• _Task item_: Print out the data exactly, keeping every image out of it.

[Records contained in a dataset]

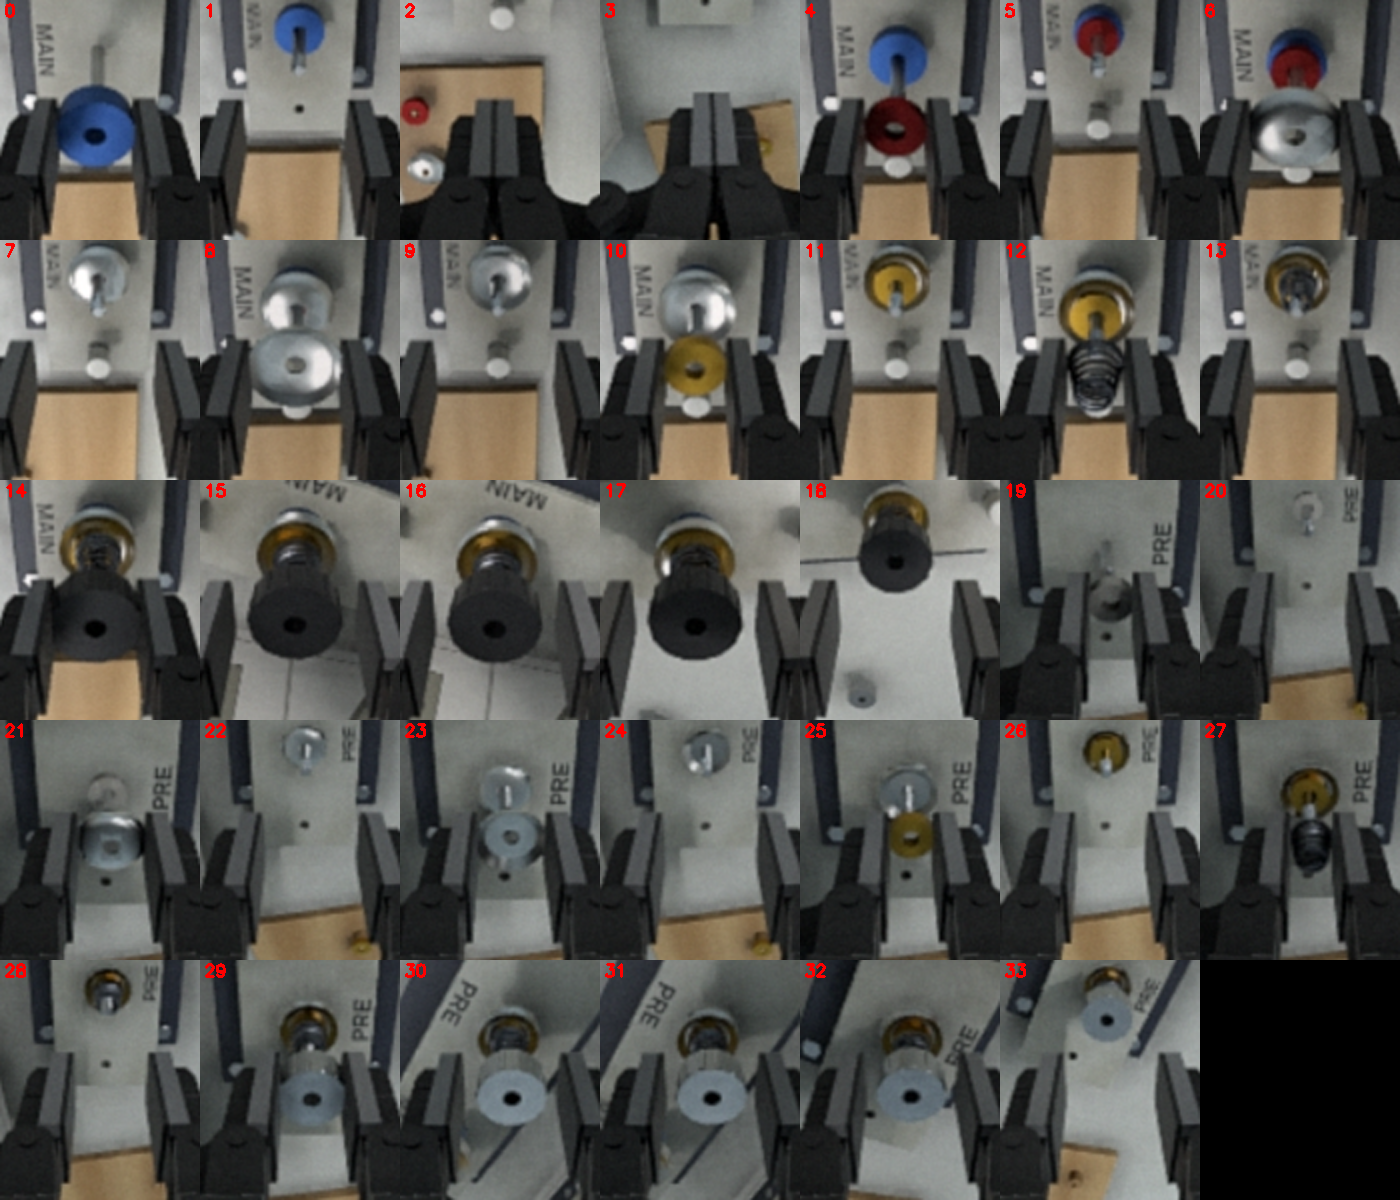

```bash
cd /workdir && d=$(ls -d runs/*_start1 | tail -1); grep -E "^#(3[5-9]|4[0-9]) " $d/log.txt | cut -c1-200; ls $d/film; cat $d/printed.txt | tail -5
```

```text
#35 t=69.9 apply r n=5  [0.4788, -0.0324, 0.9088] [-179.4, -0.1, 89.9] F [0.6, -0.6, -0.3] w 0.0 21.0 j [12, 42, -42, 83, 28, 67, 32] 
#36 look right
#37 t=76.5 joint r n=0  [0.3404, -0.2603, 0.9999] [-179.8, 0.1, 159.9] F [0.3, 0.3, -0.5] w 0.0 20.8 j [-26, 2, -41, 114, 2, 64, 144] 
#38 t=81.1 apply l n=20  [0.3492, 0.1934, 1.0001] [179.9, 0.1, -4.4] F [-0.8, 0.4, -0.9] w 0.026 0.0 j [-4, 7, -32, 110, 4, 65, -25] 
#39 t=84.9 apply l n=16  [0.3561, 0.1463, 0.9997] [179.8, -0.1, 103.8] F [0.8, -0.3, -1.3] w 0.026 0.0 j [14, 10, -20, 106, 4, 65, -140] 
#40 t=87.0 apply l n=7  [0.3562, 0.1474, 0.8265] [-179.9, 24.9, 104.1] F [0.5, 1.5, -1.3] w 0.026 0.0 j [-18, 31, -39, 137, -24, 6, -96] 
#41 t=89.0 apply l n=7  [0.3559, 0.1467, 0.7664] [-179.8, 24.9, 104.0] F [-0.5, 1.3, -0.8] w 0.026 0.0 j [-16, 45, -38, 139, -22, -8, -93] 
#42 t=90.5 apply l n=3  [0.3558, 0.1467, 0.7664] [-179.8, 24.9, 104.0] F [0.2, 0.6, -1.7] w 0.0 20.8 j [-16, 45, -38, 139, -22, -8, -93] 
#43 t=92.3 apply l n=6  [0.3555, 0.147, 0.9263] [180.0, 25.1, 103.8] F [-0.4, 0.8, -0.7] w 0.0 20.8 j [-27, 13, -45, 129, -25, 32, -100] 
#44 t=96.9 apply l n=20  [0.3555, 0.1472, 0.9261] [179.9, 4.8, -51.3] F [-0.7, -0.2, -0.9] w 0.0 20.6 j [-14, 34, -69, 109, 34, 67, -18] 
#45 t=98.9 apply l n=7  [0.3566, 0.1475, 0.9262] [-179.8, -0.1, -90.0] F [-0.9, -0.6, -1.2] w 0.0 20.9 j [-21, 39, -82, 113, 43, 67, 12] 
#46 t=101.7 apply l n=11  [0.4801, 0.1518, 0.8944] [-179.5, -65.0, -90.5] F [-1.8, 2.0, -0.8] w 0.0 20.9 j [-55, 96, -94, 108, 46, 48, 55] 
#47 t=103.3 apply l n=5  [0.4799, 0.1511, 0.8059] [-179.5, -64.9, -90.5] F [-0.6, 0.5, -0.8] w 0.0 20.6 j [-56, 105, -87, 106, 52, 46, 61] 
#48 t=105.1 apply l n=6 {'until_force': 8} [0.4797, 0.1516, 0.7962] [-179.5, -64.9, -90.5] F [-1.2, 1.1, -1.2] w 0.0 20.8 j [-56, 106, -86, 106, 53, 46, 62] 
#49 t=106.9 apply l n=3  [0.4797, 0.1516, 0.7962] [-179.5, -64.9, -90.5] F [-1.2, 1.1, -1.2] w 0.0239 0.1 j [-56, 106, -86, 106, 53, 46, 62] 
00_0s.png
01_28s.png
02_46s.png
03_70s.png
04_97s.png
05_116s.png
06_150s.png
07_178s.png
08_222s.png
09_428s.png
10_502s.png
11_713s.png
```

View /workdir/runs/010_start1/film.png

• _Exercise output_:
```bash
cd /workdir && d=$(ls -d runs/*_start1 | tail -1); grep -E "^#(3[5-9]|4[0-9]) " $d/log.txt | cut -c1-200; ls $d/film; cat $d/printed.txt | tail -5
```

```text
#35 t=69.9 apply r n=5  [0.4788, -0.0324, 0.9088] [-179.4, -0.1, 89.9] F [0.6, -0.6, -0.3] w 0.0 21.0 j [12, 42, -42, 83, 28, 67, 32] 
#36 look right
#37 t=76.5 joint r n=0  [0.3404, -0.2603, 0.9999] [-179.8, 0.1, 159.9] F [0.3, 0.3, -0.5] w 0.0 20.8 j [-26, 2, -41, 114, 2, 64, 144] 
#38 t=81.1 apply l n=20  [0.3492, 0.1934, 1.0001] [179.9, 0.1, -4.4] F [-0.8, 0.4, -0.9] w 0.026 0.0 j [-4, 7, -32, 110, 4, 65, -25] 
#39 t=84.9 apply l n=16  [0.3561, 0.1463, 0.9997] [179.8, -0.1, 103.8] F [0.8, -0.3, -1.3] w 0.026 0.0 j [14, 10, -20, 106, 4, 65, -140] 
#40 t=87.0 apply l n=7  [0.3562, 0.1474, 0.8265] [-179.9, 24.9, 104.1] F [0.5, 1.5, -1.3] w 0.026 0.0 j [-18, 31, -39, 137, -24, 6, -96] 
#41 t=89.0 apply l n=7  [0.3559, 0.1467, 0.7664] [-179.8, 24.9, 104.0] F [-0.5, 1.3, -0.8] w 0.026 0.0 j [-16, 45, -38, 139, -22, -8, -93] 
#42 t=90.5 apply l n=3  [0.3558, 0.1467, 0.7664] [-179.8, 24.9, 104.0] F [0.2, 0.6, -1.7] w 0.0 20.8 j [-16, 45, -38, 139, -22, -8, -93] 
#43 t=92.3 apply l n=6  [0.3555, 0.147, 0.9263] [180.0, 25.1, 103.8] F [-0.4, 0.8, -0.7] w 0.0 20.8 j [-27, 13, -45, 129, -25, 32, -100] 
#44 t=96.9 apply l n=20  [0.3555, 0.1472, 0.9261] [179.9, 4.8, -51.3] F [-0.7, -0.2, -0.9] w 0.0 20.6 j [-14, 34, -69, 109, 34, 67, -18] 
#45 t=98.9 apply l n=7  [0.3566, 0.1475, 0.9262] [-179.8, -0.1, -90.0] F [-0.9, -0.6, -1.2] w 0.0 20.9 j [-21, 39, -82, 113, 43, 67, 12] 
#46 t=101.7 apply l n=11  [0.4801, 0.1518, 0.8944] [-179.5, -65.0, -90.5] F [-1.8, 2.0, -0.8] w 0.0 20.9 j [-55, 96, -94, 108, 46, 48, 55] 
#47 t=103.3 apply l n=5  [0.4799, 0.1511, 0.8059] [-179.5, -64.9, -90.5] F [-0.6, 0.5, -0.8] w 0.0 20.6 j [-56, 105, -87, 106, 52, 46, 61] 
#48 t=105.1 apply l n=6 {'until_force': 8} [0.4797, 0.1516, 0.7962] [-179.5, -64.9, -90.5] F [-1.2, 1.1, -1.2] w 0.0 20.8 j [-56, 106, -86, 106, 53, 46, 62] 
#49 t=106.9 apply l n=3  [0.4797, 0.1516, 0.7962] [-179.5, -64.9, -90.5] F [-1.2, 1.1, -1.2] w 0.0239 0.1 j [-56, 106, -86, 106, 53, 46, 62] 
00_0s.png
01_28s.png
02_46s.png
03_70s.png
04_97s.png
05_116s.png
06_150s.png
07_178s.png
08_222s.png
09_428s.png
10_502s.png
11_713s.png
```

View /workdir/runs/010_start1/film.png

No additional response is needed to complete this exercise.